The four members of Five-0 were left in awkward silence.
"Well, that happened." Danny headed towards his apartment building, looking back over his shoulder at his friends, "Thank you all for coming so quickly. I'll see you at work tomorrow."
Still looking at his friends, Danny actually walked into the firefighter who had stepped forward to block the building's entrance, "Sir, you can't go in there. The building is off limits pending an inspection."
"I can't –" Danny forced himself to be reasonable. These people were doing their jobs to keep him safe. He respected that, "Of course, I'll just a few of my things."
The man, who in all his firefighting gear was almost twice Danny's size, didn't budge, "I'm sorry but you can't enter your apartment at all. The ceiling could come down."
Danny was aware of Steve stepping up beside him. This was one of the rare times when having an insane Navy SEAL for a partner was worth it. Danny waited, a little bit gleefully, for McGarrett to spout some nonsense about immunity and combine it with a death glare to gain them access to his apartment.
Steve, however, chose this occasion to masquerade as a reasonable human being, "Pardon Detective Williams. He's a bit shaken up by the death of his neighbor and the loss of his home. I'm his partner and he can stay at my place while you do your job," Steve took Danny's elbow and pulled him away from the door, "We'll be going now."
Danny reluctantly followed Steve back to their vehicles, "What am I supposed to do about my clothes?" he demanded, looking down at the sweatpants, t-shirt, and running shoes he had thrown on to watch the game, "What am I supposed to wear to work tomorrow?"
Steve waved the question away as if it were of no importance, "You're welcome to borrow something. I have plenty of clothes."
"What? You don't understand the problem with that suggestion, do you?" Danny made a series of hand gestures between the two of them, "I would have a better chance of wearing Kono's clothes."
"I think I have some things in the car," Kono offered, coming up beside him, "You want me to check now?"
"No," Danny stomped towards the Camaro, "I will sleep at Steve's tonight and make do with what I'm wearing for a day or two."
Chin shook his head regretfully, "I was talking to some of the firefighters. They estimate it might be a week or longer until your apartment's been cleared. They're worried that when the body is removed, it will cause the ceiling over your bathroom to completely cave in."
"If they don't just declare the entire place an unsafe rat trap and condemn it," Steve added helpfully.

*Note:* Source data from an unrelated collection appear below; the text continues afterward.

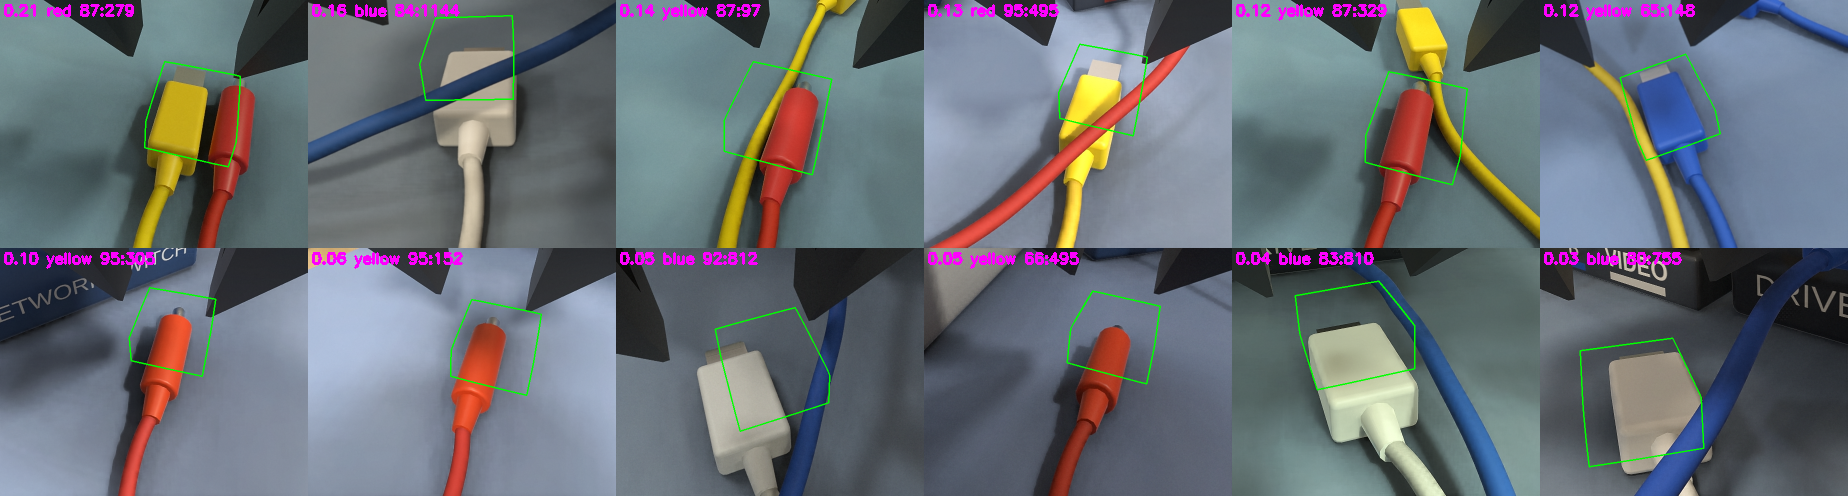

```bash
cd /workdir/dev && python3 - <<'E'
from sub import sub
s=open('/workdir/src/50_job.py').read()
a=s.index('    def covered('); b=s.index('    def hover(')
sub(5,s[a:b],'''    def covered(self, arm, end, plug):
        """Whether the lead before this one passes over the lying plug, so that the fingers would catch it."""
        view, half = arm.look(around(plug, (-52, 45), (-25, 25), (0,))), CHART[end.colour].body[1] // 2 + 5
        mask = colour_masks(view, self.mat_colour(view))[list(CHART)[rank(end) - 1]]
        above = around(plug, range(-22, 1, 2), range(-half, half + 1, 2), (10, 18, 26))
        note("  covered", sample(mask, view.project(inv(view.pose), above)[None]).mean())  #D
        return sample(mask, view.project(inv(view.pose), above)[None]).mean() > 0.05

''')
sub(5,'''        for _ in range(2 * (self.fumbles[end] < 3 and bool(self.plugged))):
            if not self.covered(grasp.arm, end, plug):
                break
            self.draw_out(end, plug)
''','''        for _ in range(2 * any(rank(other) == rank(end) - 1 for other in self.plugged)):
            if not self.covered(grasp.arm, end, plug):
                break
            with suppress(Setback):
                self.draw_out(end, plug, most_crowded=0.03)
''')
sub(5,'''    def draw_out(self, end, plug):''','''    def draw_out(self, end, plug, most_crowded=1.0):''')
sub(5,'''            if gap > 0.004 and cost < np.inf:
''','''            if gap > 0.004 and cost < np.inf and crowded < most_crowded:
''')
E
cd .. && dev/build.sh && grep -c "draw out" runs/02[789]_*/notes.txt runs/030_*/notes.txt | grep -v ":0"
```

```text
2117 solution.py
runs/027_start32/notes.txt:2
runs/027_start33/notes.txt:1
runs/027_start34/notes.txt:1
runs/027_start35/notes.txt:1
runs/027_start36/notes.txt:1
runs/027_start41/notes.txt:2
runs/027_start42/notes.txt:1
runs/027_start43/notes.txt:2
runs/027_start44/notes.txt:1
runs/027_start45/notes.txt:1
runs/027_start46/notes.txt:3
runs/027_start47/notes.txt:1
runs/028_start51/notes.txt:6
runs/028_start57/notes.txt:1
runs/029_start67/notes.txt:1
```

Danny closed his eyes and forced himself to take deep calming breaths. "Fine," he ground out, "tomorrow I will need to take a personal day to do some shopping. Right now, I would like to leave, but I will need a ride since my keys are in my apartment."
Steve reached into one of the many pockets on his cargo pants, producing Danny's wallet, badge, and car key, "I grabbed these for you on the way out."
"Thank you," Danny's smile was sincere. It was nice having people who looked out for you.
As Steve was climbing into his truck, he looked back over his shoulder, "I didn't have a chance to get your gun. You can borrow one or two of my spares."
He slammed to cab door before Danny could respond.
Yes, Danny thought, pulling out onto the street behind Steve, this is my life.